スイス専門学校連盟(FET)はこのほど、時計修理工の養成課程の要件に大きく応える内容の書籍「時計理論」の改訂版を出版しました。これは愛好家にとって朗報ですが、スペイン語圏の愛好家にとってはさらに大きなニュースです。なぜなら、今回初めてドイツ語、英語、イタリア語に加えて、セルバンテスの言語にも翻訳されたからです。
スペイン語で書かれた時計製造に関する書籍は非常に少なく、他言語からスペイン語に翻訳されたものもわずかです。

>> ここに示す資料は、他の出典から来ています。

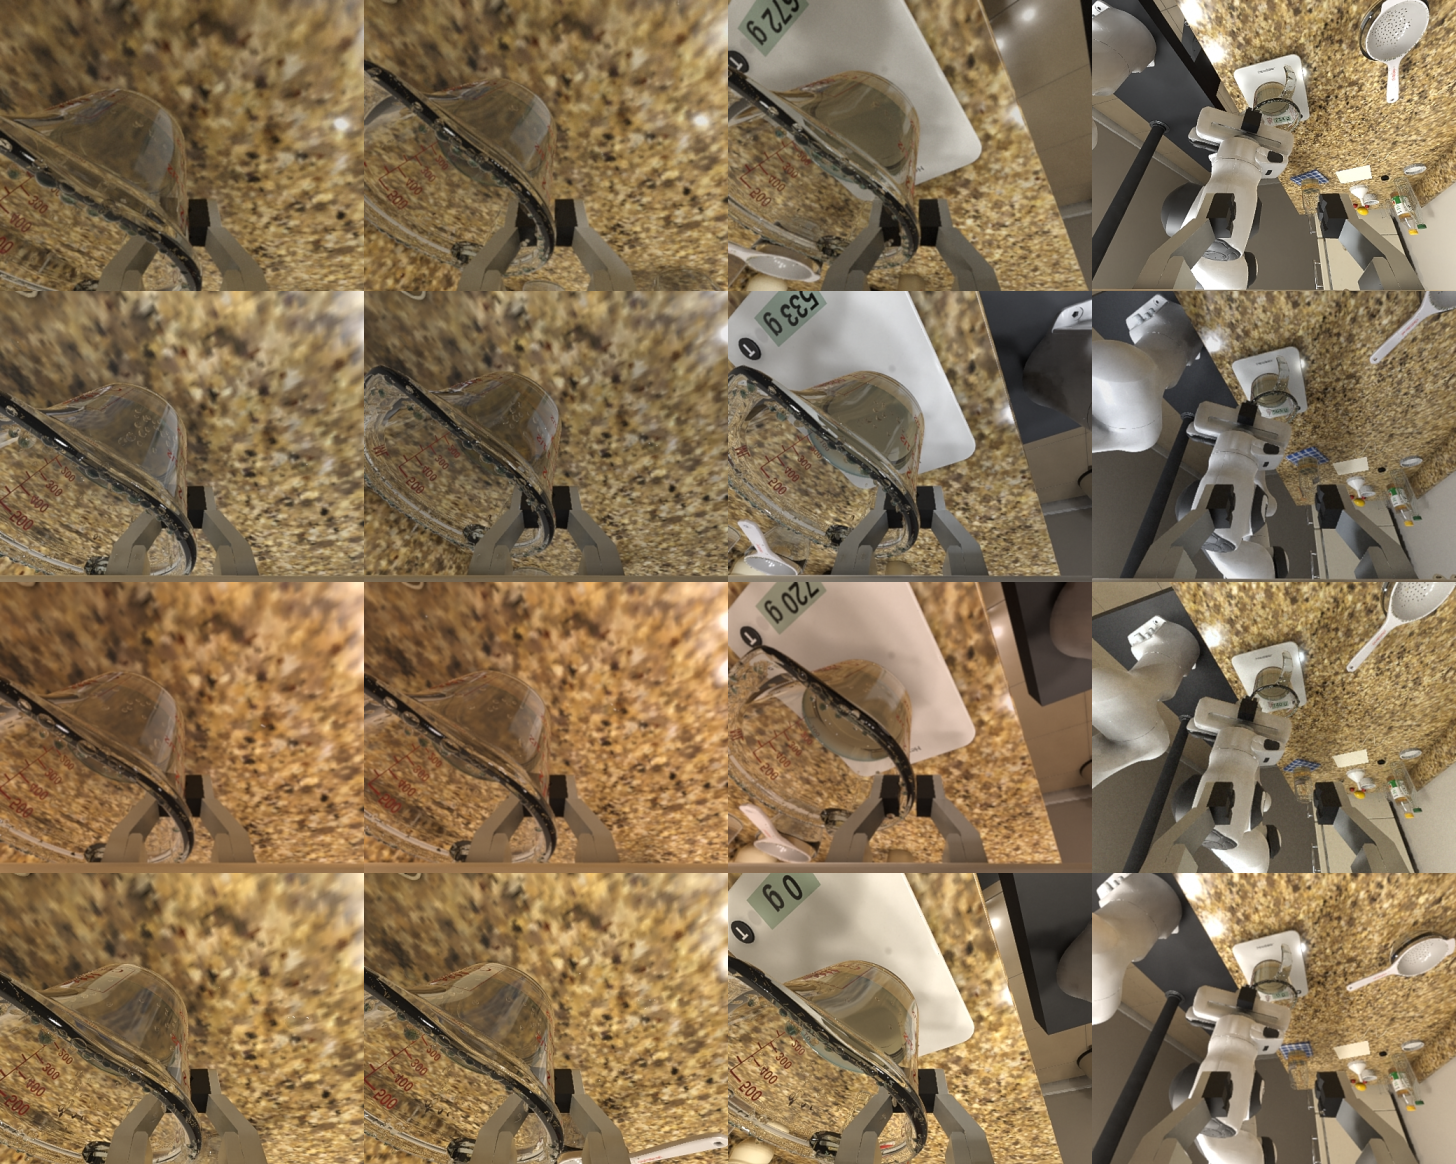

愛好家に最も知られているのは、おそらくH. Jendritzkiの「スイス時計修理工のマニュアル」でしょうが、その翻訳は技術的に、かなり改善の余地があると言わざるを得ません。一方、P. G. Beldaの「時計製造マニュアル」のスペイン語版は存在しますが、1954年に遡り、その後の版(最新は1986年)でどこまで更新されているかは不明です。また、私が読んだ限りでは、プロフェッショナルの間でも特に好まれているわけではありません。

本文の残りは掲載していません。